Abstract. Biological soil crusts (biocrusts) are predicted to be
sensitive to the increased temperature and altered precipitation associated
with climate change. We assessed the effects of these factors on soil carbon
dioxide (CO2) balance in biocrusted soils using a sequence of
manipulations over a 9-year period. We warmed biocrusted soils by 2 and,
later, by 4 ∘C to better capture updated forecasts of future
temperature at a site on the Colorado Plateau, USA. We also watered soils to
alter monsoon-season precipitation amount and frequency and had plots that
received both warming and altered precipitation treatments. Within treatment
plots, we used 20 automated flux chambers to monitor net soil exchange (NSE)
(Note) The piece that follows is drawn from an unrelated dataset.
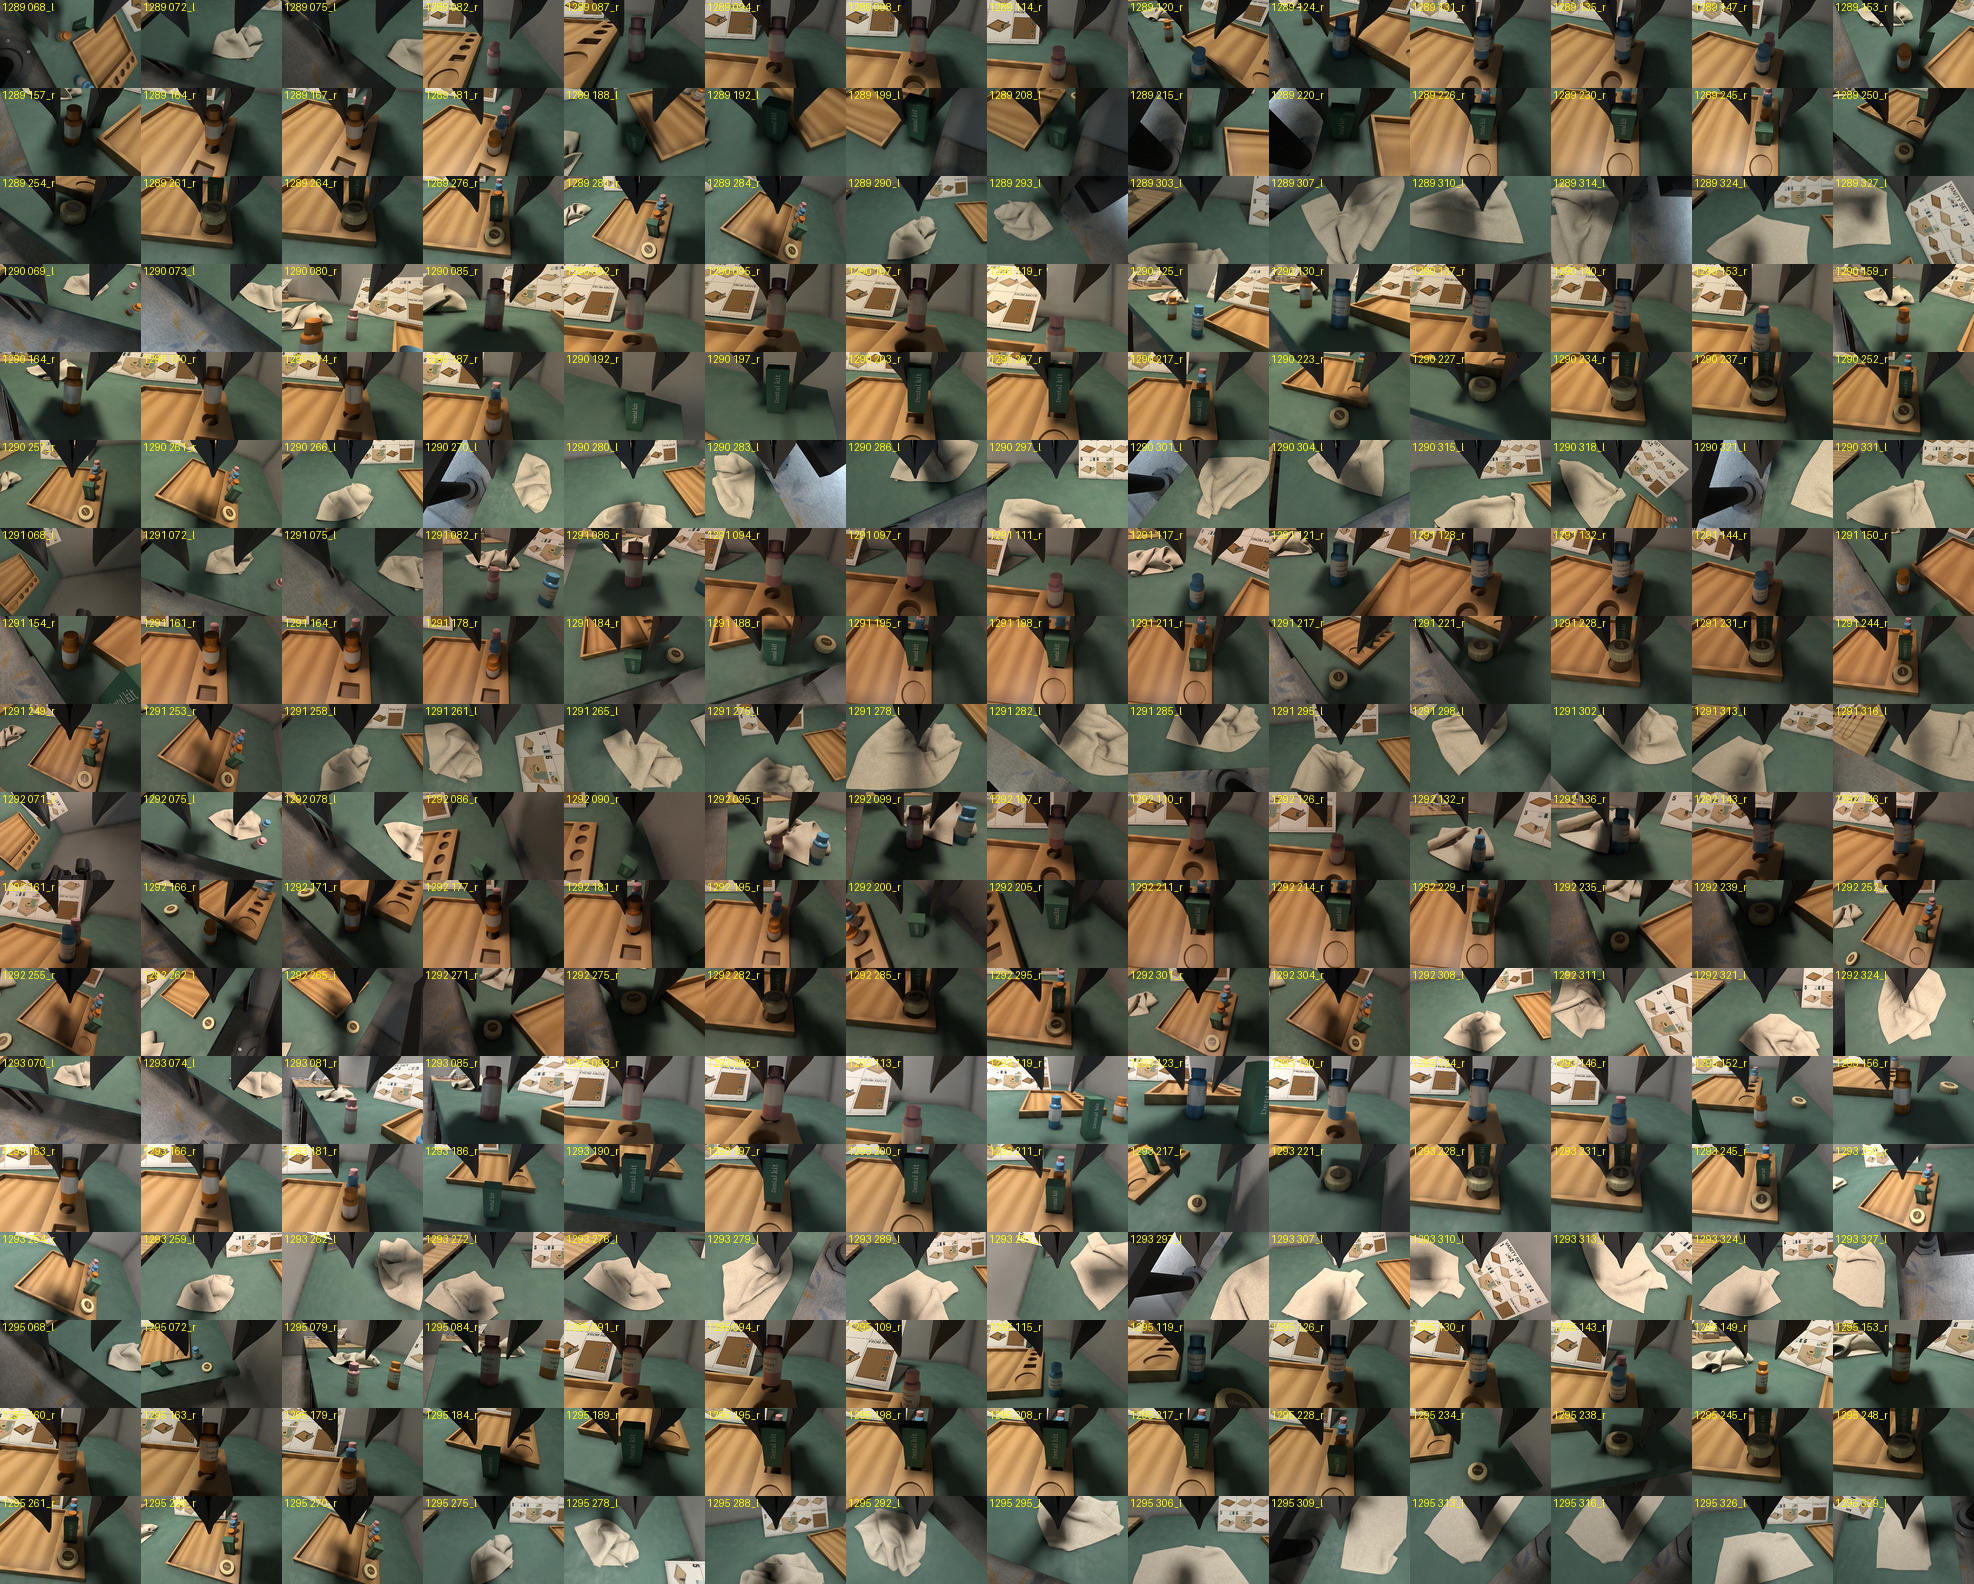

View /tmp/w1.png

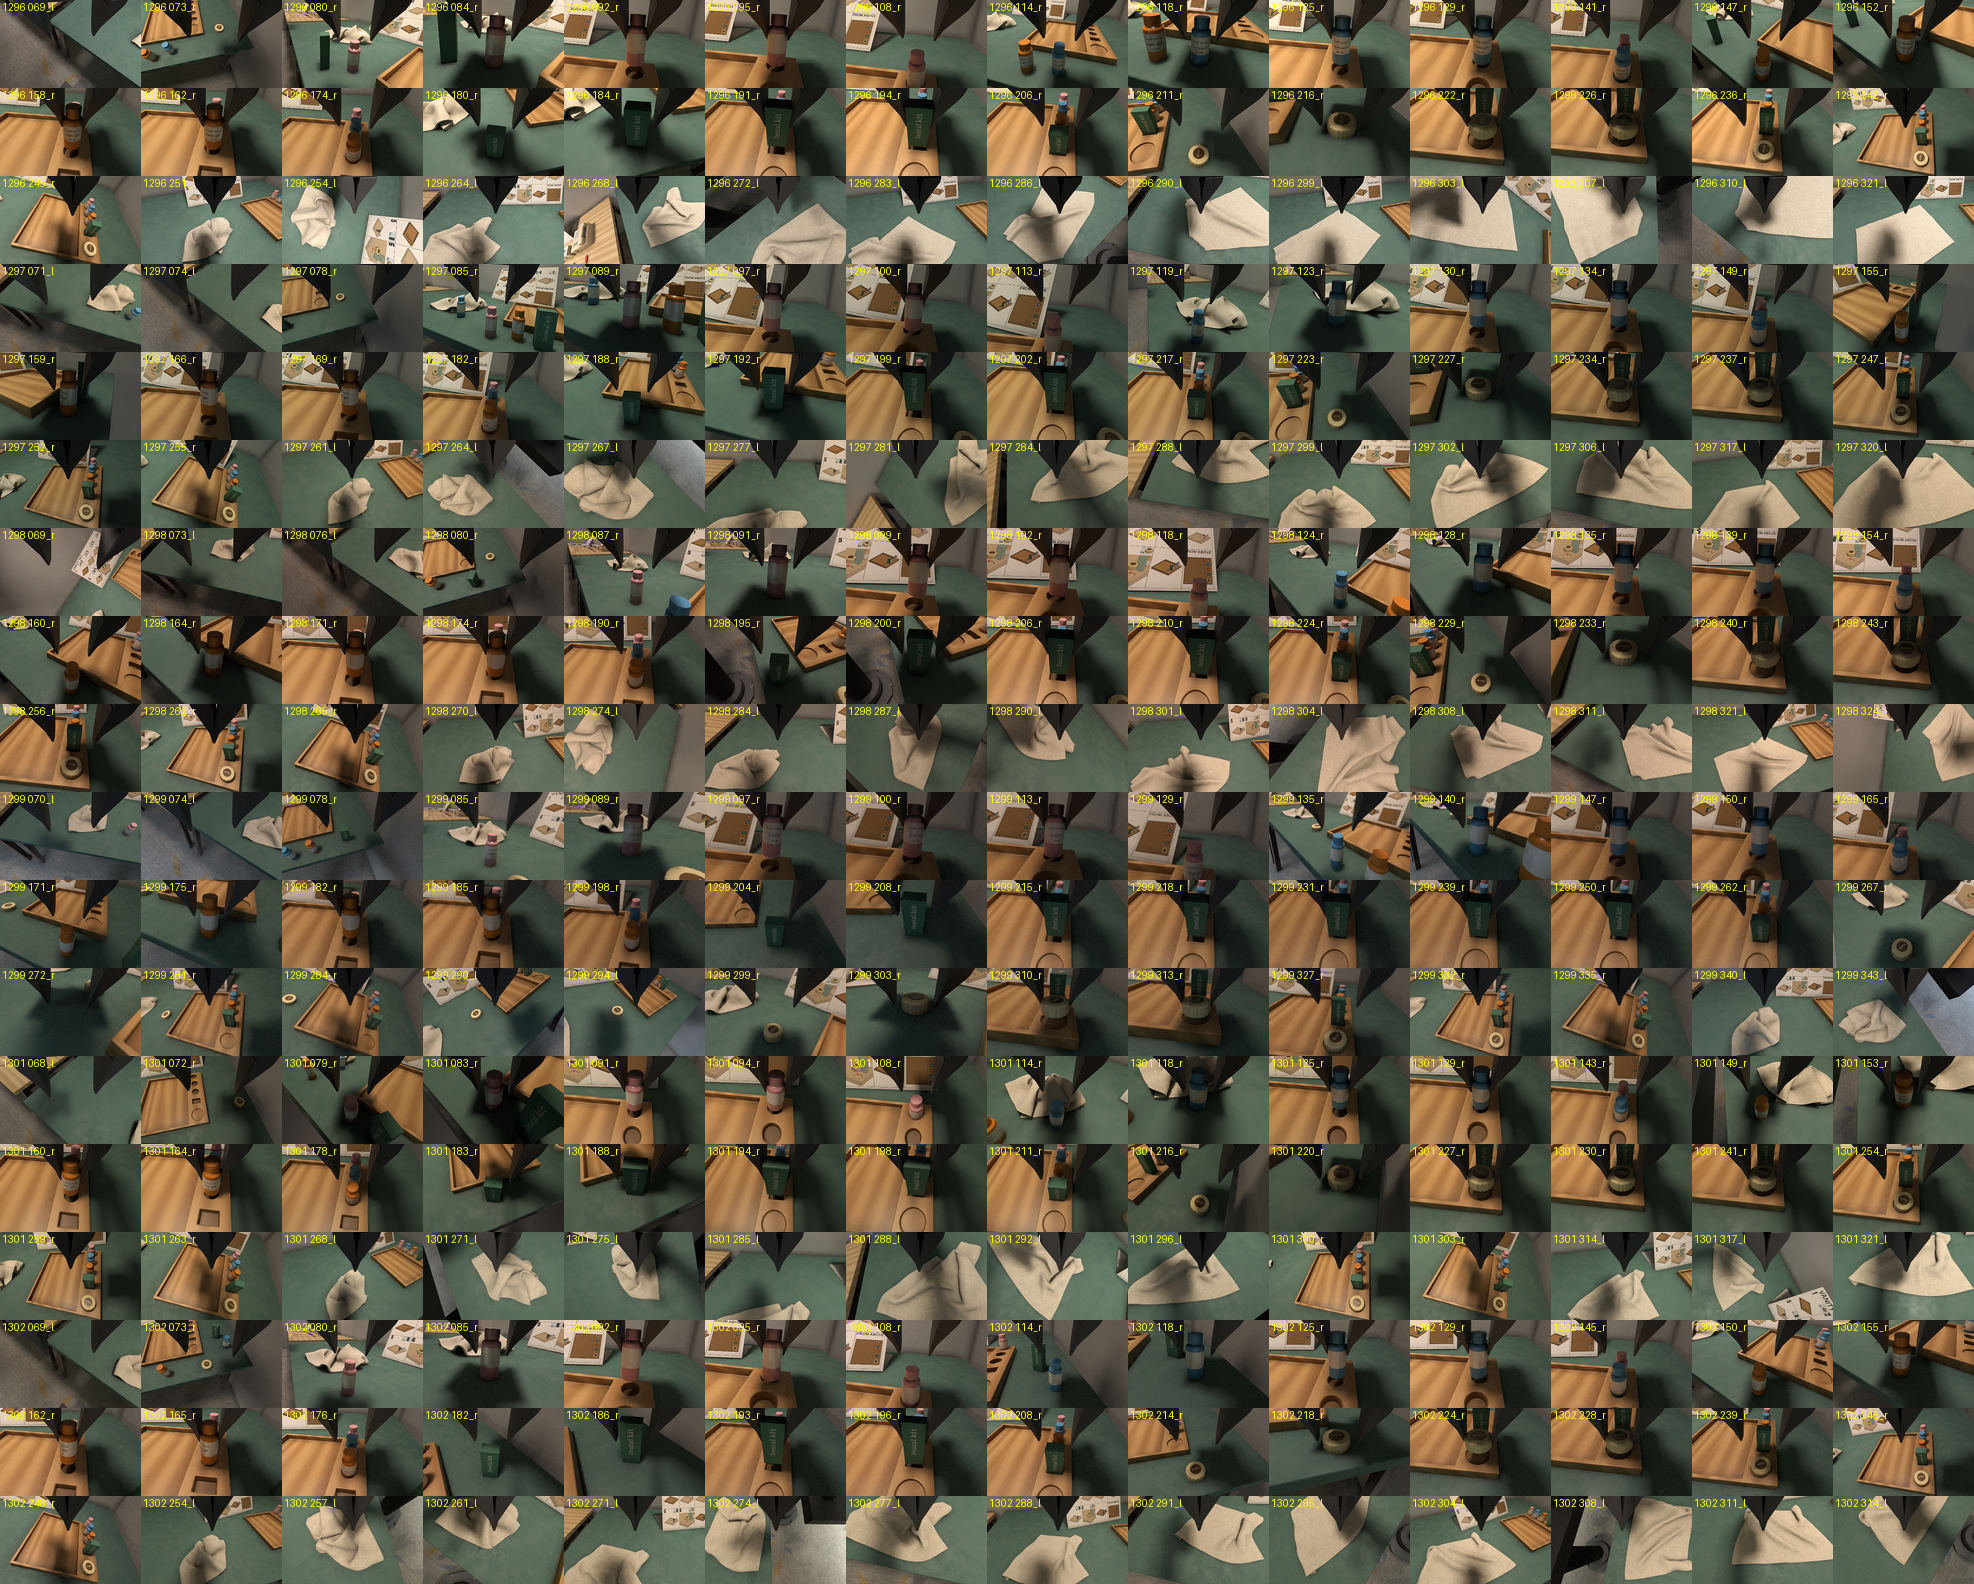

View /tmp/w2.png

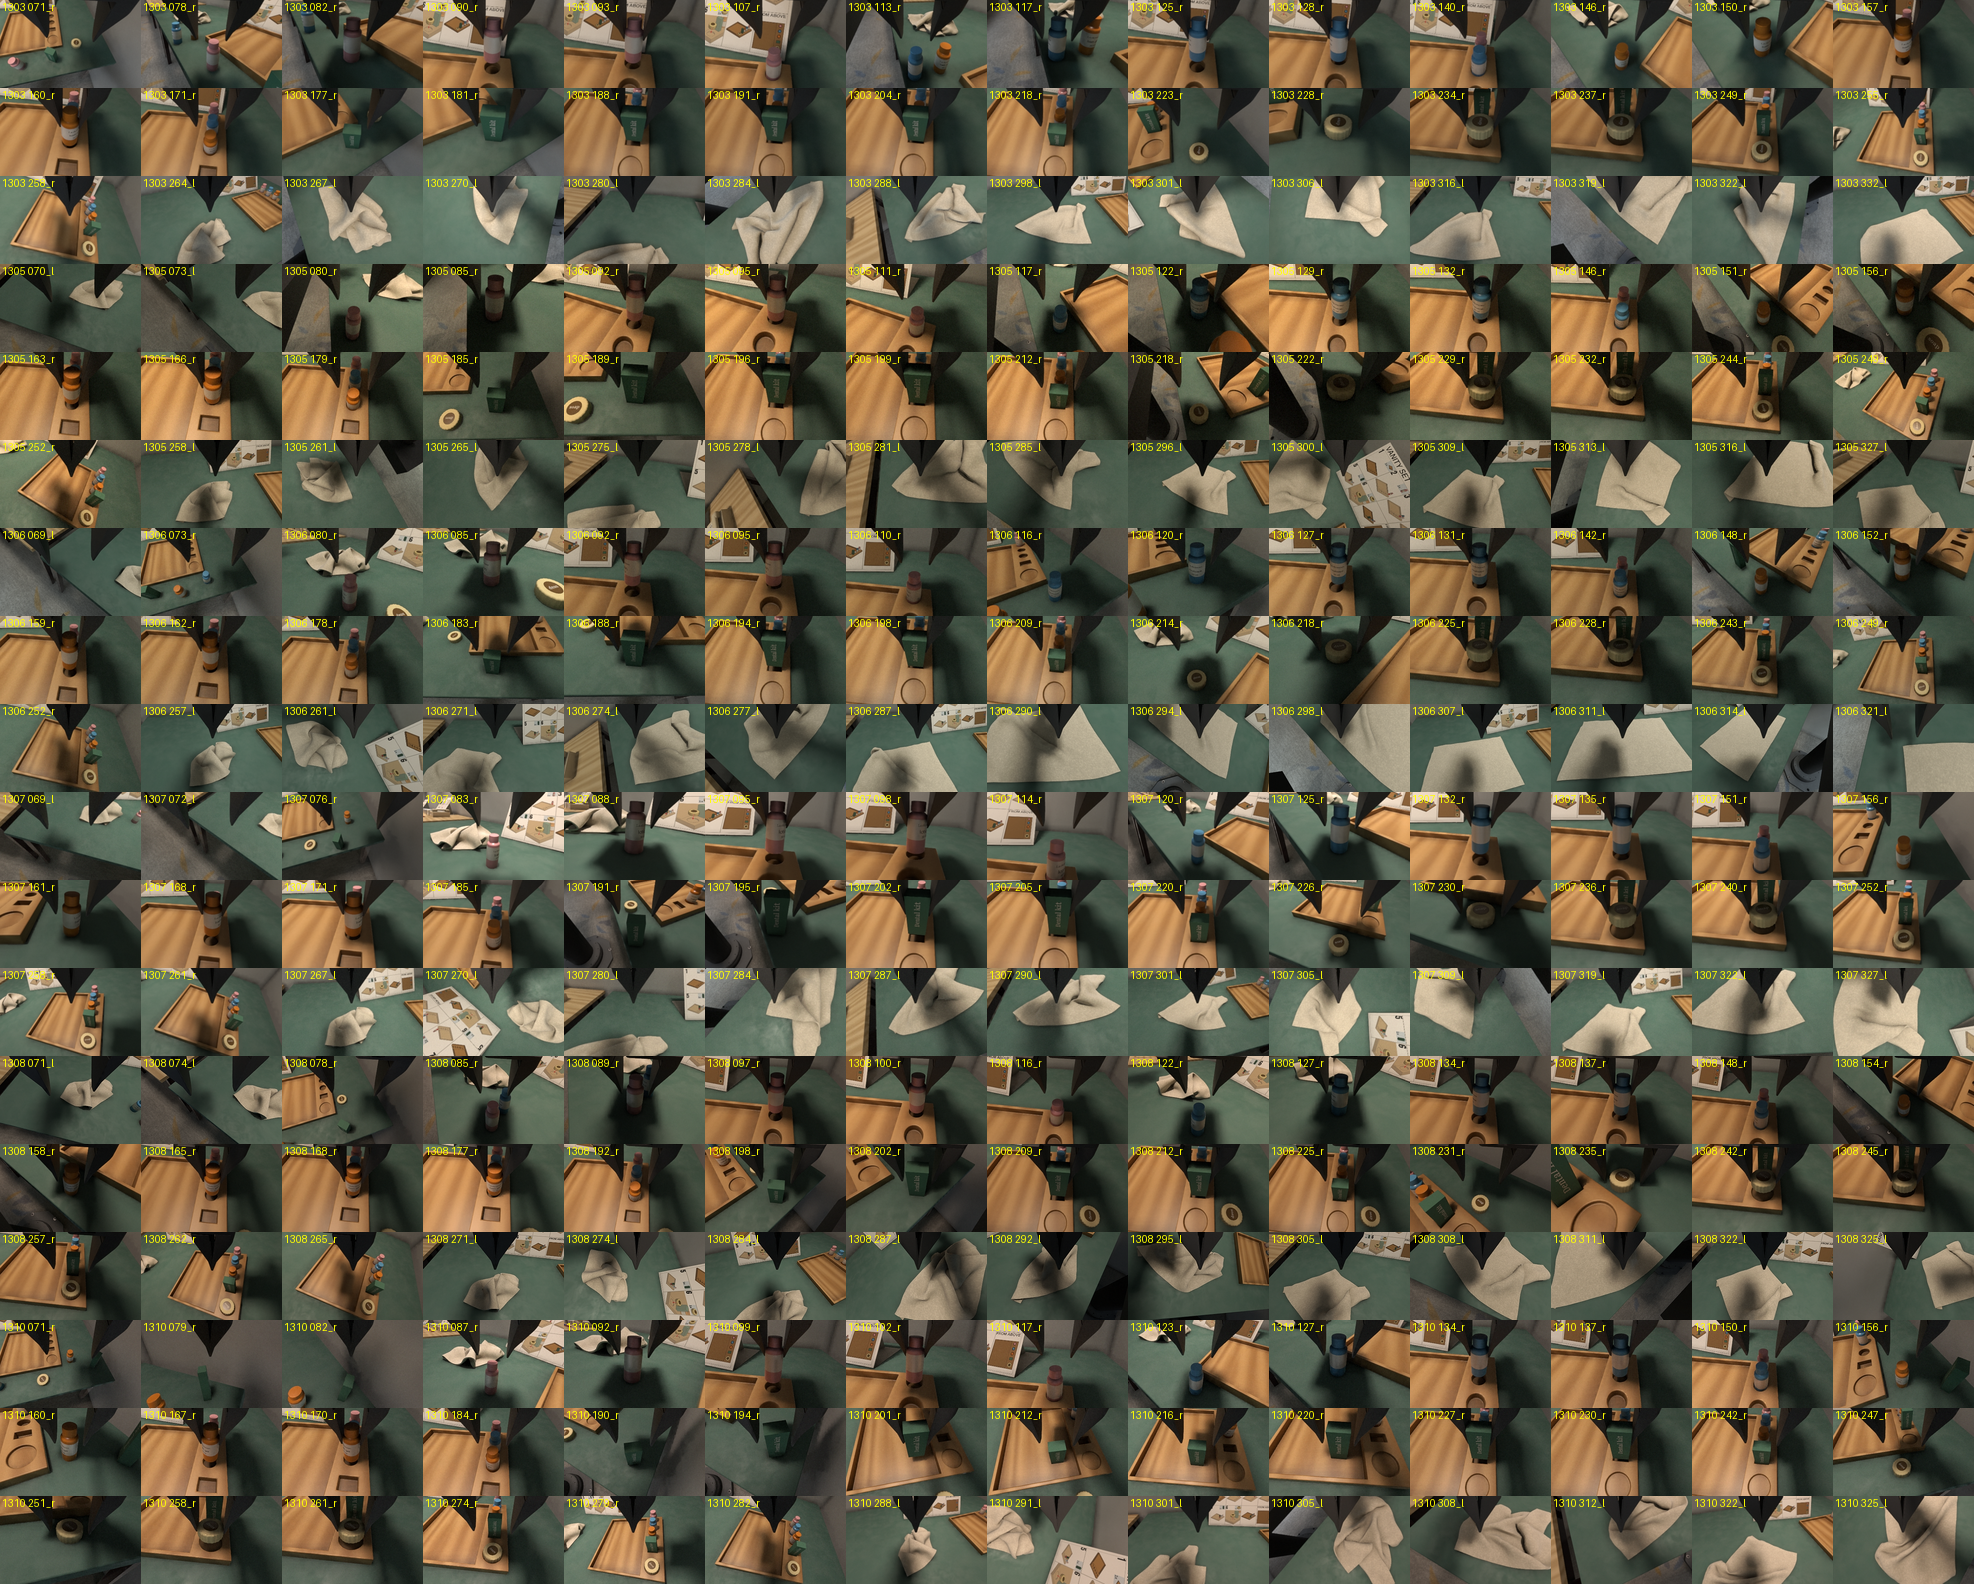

of CO2 hourly, first in 2006–2007 and then again in 2013–2014, for a
total of 39 months. Net CO2 efflux from biocrusted soils in the warming
treatment increased a year after the experiment began (2006–2007). However,
after 9 years and even greater warming (4 ∘C), results were more
mixed, with a reversal of the increase in 2013 (i.e., controls showed higher
net CO2 efflux than treatment plots) and with similarly high rates in
all treatments during 2014, a wet year. Over the longer term, we saw
evidence of reduced photosynthetic capacity of the biocrusts in response to
both the temperature and altered precipitation treatments. Patterns in
biocrusted soil CO2 exchange under experimentally altered climate
suggest that (1) warming stimulation of CO2 efflux was diminished later
in the experiment, even in the face of greater warming; and (2) treatment
effects on CO2 flux patterns were likely driven by changes in biocrust
species composition and by changes in root respiration due to vascular plant
responses.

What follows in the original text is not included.